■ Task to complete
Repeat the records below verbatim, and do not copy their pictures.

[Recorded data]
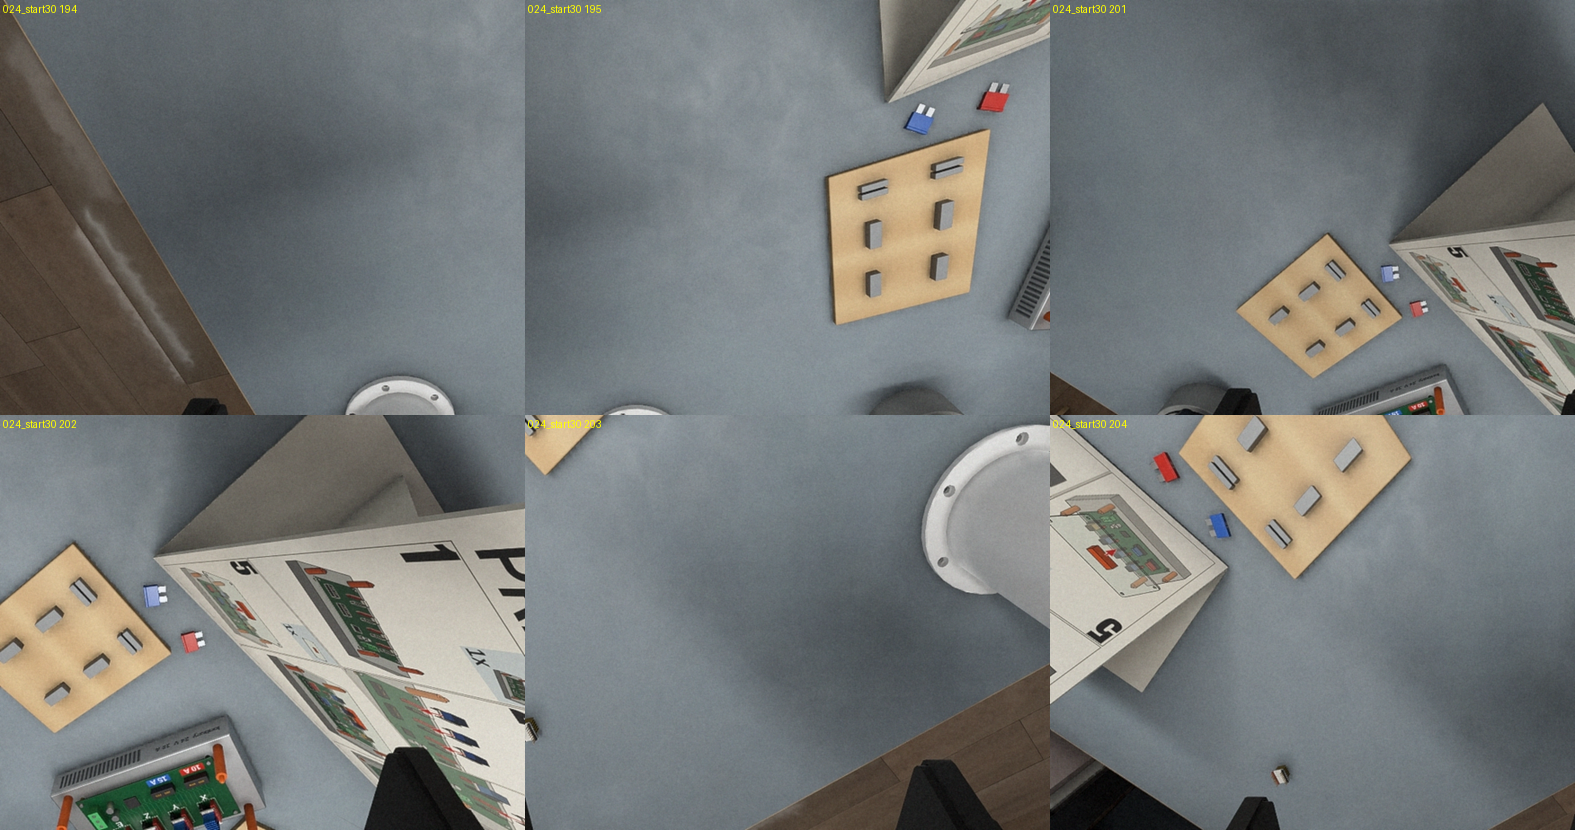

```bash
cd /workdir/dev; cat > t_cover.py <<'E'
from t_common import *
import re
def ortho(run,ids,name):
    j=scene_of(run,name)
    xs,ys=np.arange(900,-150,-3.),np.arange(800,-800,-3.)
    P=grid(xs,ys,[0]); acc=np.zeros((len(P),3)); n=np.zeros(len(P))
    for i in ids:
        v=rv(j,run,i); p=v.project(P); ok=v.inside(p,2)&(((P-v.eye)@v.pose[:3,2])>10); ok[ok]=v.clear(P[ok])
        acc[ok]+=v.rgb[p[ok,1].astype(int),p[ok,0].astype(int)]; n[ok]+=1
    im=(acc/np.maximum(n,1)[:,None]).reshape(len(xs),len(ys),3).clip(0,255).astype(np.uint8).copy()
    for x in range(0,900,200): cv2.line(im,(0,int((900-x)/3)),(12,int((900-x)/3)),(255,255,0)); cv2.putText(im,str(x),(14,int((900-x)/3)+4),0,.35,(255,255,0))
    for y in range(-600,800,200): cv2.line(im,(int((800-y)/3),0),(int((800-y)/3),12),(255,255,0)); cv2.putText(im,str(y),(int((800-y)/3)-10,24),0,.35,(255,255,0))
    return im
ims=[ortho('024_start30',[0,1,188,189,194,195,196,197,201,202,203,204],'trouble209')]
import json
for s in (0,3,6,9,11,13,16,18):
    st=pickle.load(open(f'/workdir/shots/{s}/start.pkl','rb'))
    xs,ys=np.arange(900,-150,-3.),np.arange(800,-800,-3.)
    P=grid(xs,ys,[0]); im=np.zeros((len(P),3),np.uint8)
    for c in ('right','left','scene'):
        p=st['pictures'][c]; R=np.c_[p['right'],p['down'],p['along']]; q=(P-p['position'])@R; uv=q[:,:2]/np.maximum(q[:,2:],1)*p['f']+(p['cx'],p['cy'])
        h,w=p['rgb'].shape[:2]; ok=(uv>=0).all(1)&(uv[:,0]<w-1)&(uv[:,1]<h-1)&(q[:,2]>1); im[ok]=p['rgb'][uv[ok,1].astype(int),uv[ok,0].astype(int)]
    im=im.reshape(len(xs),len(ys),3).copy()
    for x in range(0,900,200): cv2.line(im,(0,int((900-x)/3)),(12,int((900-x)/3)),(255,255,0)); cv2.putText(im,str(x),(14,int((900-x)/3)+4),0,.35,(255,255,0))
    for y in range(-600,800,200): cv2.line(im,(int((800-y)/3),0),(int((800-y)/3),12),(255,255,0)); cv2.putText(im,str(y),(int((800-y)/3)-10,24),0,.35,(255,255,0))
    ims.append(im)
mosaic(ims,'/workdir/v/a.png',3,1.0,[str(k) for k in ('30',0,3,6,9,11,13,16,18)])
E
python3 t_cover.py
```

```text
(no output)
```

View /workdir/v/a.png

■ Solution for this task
```bash
cd /workdir/dev; cat > t_cover.py <<'E'
from t_common import *
import re
def ortho(run,ids,name):
    j=scene_of(run,name)
    xs,ys=np.arange(900,-150,-3.),np.arange(800,-800,-3.)
    P=grid(xs,ys,[0]); acc=np.zeros((len(P),3)); n=np.zeros(len(P))
    for i in ids:
        v=rv(j,run,i); p=v.project(P); ok=v.inside(p,2)&(((P-v.eye)@v.pose[:3,2])>10); ok[ok]=v.clear(P[ok])
        acc[ok]+=v.rgb[p[ok,1].astype(int),p[ok,0].astype(int)]; n[ok]+=1
    im=(acc/np.maximum(n,1)[:,None]).reshape(len(xs),len(ys),3).clip(0,255).astype(np.uint8).copy()
    for x in range(0,900,200): cv2.line(im,(0,int((900-x)/3)),(12,int((900-x)/3)),(255,255,0)); cv2.putText(im,str(x),(14,int((900-x)/3)+4),0,.35,(255,255,0))
    for y in range(-600,800,200): cv2.line(im,(int((800-y)/3),0),(int((800-y)/3),12),(255,255,0)); cv2.putText(im,str(y),(int((800-y)/3)-10,24),0,.35,(255,255,0))
    return im
ims=[ortho('024_start30',[0,1,188,189,194,195,196,197,201,202,203,204],'trouble209')]
import json
for s in (0,3,6,9,11,13,16,18):
    st=pickle.load(open(f'/workdir/shots/{s}/start.pkl','rb'))
    xs,ys=np.arange(900,-150,-3.),np.arange(800,-800,-3.)
    P=grid(xs,ys,[0]); im=np.zeros((len(P),3),np.uint8)
    for c in ('right','left','scene'):
        p=st['pictures'][c]; R=np.c_[p['right'],p['down'],p['along']]; q=(P-p['position'])@R; uv=q[:,:2]/np.maximum(q[:,2:],1)*p['f']+(p['cx'],p['cy'])
        h,w=p['rgb'].shape[:2]; ok=(uv>=0).all(1)&(uv[:,0]<w-1)&(uv[:,1]<h-1)&(q[:,2]>1); im[ok]=p['rgb'][uv[ok,1].astype(int),uv[ok,0].astype(int)]
    im=im.reshape(len(xs),len(ys),3).copy()
    for x in range(0,900,200): cv2.line(im,(0,int((900-x)/3)),(12,int((900-x)/3)),(255,255,0)); cv2.putText(im,str(x),(14,int((900-x)/3)+4),0,.35,(255,255,0))
    for y in range(-600,800,200): cv2.line(im,(int((800-y)/3),0),(int((800-y)/3),12),(255,255,0)); cv2.putText(im,str(y),(int((800-y)/3)-10,24),0,.35,(255,255,0))
    ims.append(im)
mosaic(ims,'/workdir/v/a.png',3,1.0,[str(k) for k in ('30',0,3,6,9,11,13,16,18)])
E
python3 t_cover.py
```

```text
(no output)
```

View /workdir/v/a.png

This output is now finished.